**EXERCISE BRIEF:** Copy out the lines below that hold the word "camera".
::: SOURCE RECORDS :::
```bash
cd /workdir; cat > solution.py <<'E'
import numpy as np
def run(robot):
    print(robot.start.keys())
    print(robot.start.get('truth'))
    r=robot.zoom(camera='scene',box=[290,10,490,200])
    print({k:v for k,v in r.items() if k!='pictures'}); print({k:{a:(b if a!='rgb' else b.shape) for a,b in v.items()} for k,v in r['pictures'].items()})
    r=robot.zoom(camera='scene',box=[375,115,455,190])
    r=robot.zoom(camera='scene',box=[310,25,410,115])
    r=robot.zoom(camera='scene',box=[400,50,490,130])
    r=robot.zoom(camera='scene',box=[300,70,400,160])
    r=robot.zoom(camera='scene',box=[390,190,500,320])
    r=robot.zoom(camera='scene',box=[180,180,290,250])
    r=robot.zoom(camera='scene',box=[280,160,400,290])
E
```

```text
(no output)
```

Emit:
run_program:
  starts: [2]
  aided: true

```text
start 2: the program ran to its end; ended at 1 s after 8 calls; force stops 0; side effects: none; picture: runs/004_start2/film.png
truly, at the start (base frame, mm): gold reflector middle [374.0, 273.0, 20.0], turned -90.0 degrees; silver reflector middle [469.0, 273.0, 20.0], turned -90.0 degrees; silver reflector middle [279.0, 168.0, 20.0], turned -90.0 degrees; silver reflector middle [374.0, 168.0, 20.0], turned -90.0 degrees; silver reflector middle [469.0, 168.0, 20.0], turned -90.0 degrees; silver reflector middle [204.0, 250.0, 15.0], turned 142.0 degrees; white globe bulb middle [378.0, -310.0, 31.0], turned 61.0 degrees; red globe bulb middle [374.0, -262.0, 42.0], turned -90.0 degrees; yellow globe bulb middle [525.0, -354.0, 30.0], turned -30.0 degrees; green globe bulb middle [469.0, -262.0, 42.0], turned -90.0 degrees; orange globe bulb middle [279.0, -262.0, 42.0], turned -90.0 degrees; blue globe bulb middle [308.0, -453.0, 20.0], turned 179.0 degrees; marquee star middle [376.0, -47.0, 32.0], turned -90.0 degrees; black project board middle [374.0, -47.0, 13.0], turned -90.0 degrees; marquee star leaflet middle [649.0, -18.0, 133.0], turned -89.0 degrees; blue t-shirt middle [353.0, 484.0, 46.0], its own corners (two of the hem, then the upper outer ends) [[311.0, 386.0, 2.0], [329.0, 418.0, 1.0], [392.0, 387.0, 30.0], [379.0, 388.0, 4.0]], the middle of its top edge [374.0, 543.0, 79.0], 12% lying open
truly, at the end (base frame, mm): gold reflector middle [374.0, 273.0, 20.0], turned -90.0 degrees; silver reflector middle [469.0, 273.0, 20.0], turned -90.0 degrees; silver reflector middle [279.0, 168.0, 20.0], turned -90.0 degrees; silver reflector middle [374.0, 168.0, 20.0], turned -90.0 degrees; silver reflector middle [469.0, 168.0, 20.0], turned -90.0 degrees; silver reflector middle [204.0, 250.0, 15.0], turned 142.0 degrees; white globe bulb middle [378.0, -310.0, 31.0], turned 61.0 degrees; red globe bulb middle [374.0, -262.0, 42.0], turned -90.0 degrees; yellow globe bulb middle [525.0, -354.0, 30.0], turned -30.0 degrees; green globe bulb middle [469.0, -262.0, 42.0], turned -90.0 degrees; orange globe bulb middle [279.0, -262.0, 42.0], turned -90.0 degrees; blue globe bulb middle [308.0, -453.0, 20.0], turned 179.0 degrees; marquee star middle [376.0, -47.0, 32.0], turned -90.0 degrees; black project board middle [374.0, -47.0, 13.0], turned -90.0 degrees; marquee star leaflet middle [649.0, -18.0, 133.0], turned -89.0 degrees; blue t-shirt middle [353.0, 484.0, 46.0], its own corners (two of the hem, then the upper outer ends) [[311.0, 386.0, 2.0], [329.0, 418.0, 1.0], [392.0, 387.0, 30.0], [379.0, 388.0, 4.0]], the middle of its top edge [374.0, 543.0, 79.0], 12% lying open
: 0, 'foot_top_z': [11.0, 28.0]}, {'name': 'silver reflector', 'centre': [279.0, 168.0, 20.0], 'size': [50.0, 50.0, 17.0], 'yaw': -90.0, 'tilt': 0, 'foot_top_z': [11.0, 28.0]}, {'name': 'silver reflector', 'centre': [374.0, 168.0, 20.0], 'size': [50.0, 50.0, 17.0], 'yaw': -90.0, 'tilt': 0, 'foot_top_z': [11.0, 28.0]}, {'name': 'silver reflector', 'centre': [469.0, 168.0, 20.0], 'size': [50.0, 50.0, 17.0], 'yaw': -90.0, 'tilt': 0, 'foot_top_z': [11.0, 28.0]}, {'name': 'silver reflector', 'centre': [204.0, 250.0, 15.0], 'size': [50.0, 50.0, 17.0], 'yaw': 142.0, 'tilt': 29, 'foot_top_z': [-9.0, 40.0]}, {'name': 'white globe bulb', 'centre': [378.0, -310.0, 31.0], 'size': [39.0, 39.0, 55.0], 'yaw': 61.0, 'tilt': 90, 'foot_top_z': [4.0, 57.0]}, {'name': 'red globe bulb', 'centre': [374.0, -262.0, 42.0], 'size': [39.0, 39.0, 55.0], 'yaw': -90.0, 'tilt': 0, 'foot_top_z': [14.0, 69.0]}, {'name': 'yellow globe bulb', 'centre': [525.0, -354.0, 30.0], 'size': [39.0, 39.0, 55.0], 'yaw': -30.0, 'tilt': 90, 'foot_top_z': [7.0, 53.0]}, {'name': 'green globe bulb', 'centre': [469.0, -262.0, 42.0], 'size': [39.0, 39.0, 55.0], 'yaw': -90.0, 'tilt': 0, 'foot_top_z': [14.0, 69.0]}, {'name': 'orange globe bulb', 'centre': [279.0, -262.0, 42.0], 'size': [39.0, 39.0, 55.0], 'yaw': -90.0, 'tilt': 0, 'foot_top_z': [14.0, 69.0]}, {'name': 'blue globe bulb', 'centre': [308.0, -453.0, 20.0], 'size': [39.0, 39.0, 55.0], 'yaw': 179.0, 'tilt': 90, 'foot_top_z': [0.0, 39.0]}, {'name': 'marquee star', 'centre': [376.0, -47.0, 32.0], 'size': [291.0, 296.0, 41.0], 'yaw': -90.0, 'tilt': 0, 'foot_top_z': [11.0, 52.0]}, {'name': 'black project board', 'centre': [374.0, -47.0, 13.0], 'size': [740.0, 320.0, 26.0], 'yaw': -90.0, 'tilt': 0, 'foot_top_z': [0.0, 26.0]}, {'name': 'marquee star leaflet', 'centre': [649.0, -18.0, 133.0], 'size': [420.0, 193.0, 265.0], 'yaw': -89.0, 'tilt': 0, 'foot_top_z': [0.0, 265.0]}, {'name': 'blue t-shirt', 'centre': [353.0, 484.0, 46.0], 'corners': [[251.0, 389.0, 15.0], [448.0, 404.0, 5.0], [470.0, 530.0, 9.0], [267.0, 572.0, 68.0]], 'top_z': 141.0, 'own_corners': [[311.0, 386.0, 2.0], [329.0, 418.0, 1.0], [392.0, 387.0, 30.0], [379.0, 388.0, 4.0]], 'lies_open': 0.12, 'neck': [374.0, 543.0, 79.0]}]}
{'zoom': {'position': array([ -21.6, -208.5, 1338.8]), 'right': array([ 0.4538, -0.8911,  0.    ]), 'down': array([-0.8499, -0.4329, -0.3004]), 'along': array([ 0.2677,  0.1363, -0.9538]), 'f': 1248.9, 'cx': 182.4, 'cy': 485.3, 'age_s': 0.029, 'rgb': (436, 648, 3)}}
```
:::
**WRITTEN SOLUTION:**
    r=robot.zoom(camera='scene',box=[290,10,490,200])
    r=robot.zoom(camera='scene',box=[375,115,455,190])
    r=robot.zoom(camera='scene',box=[310,25,410,115])
    r=robot.zoom(camera='scene',box=[400,50,490,130])
    r=robot.zoom(camera='scene',box=[300,70,400,160])
    r=robot.zoom(camera='scene',box=[390,190,500,320])
    r=robot.zoom(camera='scene',box=[180,180,290,250])
    r=robot.zoom(camera='scene',box=[280,160,400,290])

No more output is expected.